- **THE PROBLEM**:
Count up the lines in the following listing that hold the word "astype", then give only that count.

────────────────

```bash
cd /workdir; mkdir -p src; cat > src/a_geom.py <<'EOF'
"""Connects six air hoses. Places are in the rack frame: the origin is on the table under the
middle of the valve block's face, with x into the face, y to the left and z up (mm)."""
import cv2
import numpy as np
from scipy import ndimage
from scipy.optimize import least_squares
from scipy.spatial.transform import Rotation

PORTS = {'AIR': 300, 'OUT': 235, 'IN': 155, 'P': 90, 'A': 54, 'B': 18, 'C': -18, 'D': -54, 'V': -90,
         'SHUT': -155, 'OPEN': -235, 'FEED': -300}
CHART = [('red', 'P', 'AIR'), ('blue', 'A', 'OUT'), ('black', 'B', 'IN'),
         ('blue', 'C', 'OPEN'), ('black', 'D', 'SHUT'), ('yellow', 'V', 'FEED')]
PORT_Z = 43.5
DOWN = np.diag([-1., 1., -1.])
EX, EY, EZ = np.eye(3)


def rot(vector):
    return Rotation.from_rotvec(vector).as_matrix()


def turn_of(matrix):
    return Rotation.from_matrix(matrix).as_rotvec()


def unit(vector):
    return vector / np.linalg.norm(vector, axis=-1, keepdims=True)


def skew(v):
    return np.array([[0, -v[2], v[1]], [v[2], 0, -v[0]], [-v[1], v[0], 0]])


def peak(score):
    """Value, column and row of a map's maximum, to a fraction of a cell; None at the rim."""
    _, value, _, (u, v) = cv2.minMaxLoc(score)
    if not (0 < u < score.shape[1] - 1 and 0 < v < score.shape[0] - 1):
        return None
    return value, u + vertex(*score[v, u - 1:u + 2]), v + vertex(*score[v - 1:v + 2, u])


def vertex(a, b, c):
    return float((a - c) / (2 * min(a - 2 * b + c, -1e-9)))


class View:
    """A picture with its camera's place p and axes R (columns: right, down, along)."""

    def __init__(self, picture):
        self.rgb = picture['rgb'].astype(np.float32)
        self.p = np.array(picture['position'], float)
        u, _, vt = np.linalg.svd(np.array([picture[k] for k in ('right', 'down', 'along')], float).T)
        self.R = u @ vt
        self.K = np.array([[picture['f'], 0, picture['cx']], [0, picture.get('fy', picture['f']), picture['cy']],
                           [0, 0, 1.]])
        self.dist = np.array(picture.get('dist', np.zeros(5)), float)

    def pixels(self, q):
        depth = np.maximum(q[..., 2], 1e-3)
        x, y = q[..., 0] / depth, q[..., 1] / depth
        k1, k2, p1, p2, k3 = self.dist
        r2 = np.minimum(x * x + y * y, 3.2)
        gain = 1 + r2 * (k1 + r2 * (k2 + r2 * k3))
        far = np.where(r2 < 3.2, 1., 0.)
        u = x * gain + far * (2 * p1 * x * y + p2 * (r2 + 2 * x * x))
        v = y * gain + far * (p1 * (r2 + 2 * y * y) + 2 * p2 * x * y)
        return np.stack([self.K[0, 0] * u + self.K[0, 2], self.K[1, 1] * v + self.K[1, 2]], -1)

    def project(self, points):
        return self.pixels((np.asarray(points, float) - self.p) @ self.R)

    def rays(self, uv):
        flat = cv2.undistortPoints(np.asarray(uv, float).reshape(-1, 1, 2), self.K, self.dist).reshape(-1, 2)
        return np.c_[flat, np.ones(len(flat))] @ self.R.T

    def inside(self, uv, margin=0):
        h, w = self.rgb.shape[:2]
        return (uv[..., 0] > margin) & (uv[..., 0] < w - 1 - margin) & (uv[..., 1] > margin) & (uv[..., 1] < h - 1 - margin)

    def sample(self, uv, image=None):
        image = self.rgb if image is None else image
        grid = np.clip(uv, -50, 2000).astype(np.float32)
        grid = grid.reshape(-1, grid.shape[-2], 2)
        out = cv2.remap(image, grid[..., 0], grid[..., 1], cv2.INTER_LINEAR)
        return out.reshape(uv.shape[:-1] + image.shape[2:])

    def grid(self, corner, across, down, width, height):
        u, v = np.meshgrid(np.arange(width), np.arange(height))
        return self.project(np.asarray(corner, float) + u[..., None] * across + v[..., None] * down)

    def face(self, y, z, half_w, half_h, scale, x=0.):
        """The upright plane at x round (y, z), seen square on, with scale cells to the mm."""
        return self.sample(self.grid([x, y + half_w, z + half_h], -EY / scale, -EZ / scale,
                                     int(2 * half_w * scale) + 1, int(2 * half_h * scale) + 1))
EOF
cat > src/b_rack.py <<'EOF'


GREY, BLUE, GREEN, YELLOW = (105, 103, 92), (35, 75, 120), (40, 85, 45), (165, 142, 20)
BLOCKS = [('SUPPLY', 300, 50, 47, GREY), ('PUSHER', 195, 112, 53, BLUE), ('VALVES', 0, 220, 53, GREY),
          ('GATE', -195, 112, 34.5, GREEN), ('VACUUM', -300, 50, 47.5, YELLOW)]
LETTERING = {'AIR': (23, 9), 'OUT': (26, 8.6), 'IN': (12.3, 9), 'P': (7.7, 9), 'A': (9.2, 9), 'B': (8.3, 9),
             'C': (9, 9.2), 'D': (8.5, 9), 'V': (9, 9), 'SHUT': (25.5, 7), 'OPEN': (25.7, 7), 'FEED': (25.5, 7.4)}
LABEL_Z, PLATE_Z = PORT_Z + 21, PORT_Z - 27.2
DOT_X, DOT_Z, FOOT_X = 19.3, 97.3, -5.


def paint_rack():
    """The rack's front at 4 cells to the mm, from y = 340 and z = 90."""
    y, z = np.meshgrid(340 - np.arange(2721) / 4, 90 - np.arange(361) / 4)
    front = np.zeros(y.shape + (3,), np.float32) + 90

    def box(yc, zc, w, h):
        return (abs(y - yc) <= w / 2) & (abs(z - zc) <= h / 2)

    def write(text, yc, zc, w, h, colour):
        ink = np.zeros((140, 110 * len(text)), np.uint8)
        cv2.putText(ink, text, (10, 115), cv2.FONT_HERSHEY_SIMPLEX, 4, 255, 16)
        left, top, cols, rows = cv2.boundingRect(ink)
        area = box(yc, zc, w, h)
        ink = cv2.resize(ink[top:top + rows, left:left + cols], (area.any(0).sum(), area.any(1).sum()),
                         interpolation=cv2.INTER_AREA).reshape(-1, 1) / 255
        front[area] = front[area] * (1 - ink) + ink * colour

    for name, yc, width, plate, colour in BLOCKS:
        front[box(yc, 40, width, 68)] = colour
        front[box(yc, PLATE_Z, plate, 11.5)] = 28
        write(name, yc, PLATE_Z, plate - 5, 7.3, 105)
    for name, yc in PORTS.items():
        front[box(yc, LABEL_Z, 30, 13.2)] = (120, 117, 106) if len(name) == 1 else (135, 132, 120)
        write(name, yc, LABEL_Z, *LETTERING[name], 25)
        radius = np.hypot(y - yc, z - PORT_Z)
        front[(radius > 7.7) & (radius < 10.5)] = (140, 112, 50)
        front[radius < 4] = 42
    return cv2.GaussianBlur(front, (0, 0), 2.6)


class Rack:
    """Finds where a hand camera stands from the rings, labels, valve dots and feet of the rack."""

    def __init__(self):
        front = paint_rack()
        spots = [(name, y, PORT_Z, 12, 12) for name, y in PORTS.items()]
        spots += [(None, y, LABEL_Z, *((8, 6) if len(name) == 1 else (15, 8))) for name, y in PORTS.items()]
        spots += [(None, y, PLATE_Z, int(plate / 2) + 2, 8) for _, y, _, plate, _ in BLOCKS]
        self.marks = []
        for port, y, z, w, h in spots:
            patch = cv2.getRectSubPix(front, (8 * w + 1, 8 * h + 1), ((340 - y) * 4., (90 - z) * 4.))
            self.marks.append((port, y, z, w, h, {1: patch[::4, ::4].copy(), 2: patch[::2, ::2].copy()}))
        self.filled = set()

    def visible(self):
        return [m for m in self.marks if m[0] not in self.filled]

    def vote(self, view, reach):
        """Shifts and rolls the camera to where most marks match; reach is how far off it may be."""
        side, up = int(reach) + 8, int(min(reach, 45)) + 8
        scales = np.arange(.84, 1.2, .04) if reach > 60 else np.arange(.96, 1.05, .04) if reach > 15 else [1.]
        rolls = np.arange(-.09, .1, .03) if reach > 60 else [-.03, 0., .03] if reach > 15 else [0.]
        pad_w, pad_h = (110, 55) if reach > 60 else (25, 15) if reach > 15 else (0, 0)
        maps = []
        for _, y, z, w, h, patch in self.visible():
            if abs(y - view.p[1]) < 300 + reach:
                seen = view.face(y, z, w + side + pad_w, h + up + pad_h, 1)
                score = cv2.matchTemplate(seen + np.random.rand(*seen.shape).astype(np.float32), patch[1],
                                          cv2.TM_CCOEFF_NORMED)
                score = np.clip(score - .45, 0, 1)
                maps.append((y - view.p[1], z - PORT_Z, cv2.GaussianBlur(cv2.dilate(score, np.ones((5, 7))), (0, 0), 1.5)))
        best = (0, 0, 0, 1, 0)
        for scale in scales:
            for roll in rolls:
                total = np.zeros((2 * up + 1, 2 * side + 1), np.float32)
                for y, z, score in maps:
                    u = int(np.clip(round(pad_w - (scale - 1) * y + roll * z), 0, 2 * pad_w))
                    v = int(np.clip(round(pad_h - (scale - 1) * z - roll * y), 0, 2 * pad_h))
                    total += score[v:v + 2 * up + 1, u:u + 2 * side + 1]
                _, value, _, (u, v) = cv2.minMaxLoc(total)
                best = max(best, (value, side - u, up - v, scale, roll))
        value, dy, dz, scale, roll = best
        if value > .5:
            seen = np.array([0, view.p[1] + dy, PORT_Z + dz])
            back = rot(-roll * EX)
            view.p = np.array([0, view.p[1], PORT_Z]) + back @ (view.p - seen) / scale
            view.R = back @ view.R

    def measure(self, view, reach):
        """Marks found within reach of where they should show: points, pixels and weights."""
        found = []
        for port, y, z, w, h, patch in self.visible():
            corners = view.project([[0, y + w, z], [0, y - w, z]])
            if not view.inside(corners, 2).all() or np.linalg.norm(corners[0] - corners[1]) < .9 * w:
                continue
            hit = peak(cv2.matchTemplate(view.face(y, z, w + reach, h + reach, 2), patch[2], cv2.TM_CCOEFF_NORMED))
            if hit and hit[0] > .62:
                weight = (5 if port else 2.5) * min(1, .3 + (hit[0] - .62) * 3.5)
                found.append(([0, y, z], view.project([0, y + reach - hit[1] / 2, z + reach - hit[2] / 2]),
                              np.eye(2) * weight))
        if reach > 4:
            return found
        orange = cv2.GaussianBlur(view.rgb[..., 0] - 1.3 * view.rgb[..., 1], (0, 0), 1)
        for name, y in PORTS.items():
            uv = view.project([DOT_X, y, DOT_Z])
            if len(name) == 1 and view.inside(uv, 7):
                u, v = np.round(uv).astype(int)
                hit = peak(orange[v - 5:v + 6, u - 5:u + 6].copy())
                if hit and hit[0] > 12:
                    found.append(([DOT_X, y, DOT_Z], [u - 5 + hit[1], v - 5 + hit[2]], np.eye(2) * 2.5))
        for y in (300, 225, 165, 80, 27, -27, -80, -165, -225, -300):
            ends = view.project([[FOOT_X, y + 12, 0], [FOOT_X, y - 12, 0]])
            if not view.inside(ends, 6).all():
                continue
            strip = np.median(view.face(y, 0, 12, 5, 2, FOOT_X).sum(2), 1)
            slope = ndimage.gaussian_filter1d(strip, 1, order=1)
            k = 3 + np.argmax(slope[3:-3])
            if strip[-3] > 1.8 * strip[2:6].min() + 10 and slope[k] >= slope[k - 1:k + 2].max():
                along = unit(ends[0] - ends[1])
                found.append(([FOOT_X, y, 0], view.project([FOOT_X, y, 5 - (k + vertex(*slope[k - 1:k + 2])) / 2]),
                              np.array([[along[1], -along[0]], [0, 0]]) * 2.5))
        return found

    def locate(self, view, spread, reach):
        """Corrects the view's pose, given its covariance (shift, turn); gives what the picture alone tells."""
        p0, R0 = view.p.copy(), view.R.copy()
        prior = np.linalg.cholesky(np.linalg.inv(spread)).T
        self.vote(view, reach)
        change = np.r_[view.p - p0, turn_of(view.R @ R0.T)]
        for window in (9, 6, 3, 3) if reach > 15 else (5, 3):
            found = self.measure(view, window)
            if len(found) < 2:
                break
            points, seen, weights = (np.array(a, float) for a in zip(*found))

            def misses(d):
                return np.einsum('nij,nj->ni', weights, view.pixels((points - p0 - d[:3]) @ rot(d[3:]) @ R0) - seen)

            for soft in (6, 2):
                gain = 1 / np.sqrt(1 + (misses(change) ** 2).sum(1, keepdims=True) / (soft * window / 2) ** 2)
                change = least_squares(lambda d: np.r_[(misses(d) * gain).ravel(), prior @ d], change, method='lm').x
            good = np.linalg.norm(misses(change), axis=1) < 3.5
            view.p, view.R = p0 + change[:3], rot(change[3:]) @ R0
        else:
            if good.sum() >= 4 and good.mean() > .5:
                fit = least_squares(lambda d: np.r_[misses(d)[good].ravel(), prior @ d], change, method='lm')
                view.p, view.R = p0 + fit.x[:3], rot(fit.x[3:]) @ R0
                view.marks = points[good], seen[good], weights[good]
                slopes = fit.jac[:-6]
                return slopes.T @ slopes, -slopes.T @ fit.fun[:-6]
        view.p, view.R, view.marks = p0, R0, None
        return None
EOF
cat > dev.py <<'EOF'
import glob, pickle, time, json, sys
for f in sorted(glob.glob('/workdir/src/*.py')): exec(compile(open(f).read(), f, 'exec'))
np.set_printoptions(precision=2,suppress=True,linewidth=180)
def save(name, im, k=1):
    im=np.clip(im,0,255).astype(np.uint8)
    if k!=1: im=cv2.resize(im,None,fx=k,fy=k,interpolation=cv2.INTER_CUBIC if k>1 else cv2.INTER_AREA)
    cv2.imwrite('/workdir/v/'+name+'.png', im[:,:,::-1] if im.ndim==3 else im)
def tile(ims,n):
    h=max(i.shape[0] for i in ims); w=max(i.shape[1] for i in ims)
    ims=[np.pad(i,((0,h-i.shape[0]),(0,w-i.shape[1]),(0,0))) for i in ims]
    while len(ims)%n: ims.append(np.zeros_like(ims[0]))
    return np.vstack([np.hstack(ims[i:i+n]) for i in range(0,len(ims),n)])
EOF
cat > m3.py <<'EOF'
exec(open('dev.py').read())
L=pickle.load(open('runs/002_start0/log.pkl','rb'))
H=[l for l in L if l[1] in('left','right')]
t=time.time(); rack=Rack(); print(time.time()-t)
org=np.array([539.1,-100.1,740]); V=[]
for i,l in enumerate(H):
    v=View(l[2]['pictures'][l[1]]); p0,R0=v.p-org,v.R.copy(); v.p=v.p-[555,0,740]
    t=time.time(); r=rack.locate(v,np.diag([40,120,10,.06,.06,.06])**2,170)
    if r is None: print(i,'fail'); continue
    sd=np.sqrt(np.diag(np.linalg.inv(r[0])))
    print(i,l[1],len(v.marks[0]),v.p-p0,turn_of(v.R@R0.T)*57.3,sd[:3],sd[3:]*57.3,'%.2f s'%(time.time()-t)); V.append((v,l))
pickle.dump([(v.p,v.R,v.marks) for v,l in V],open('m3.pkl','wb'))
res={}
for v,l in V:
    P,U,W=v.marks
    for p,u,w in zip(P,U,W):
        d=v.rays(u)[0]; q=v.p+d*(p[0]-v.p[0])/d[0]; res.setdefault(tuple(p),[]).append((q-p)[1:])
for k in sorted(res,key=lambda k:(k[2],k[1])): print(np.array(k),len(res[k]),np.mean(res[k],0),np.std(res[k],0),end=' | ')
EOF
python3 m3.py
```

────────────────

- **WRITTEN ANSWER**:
5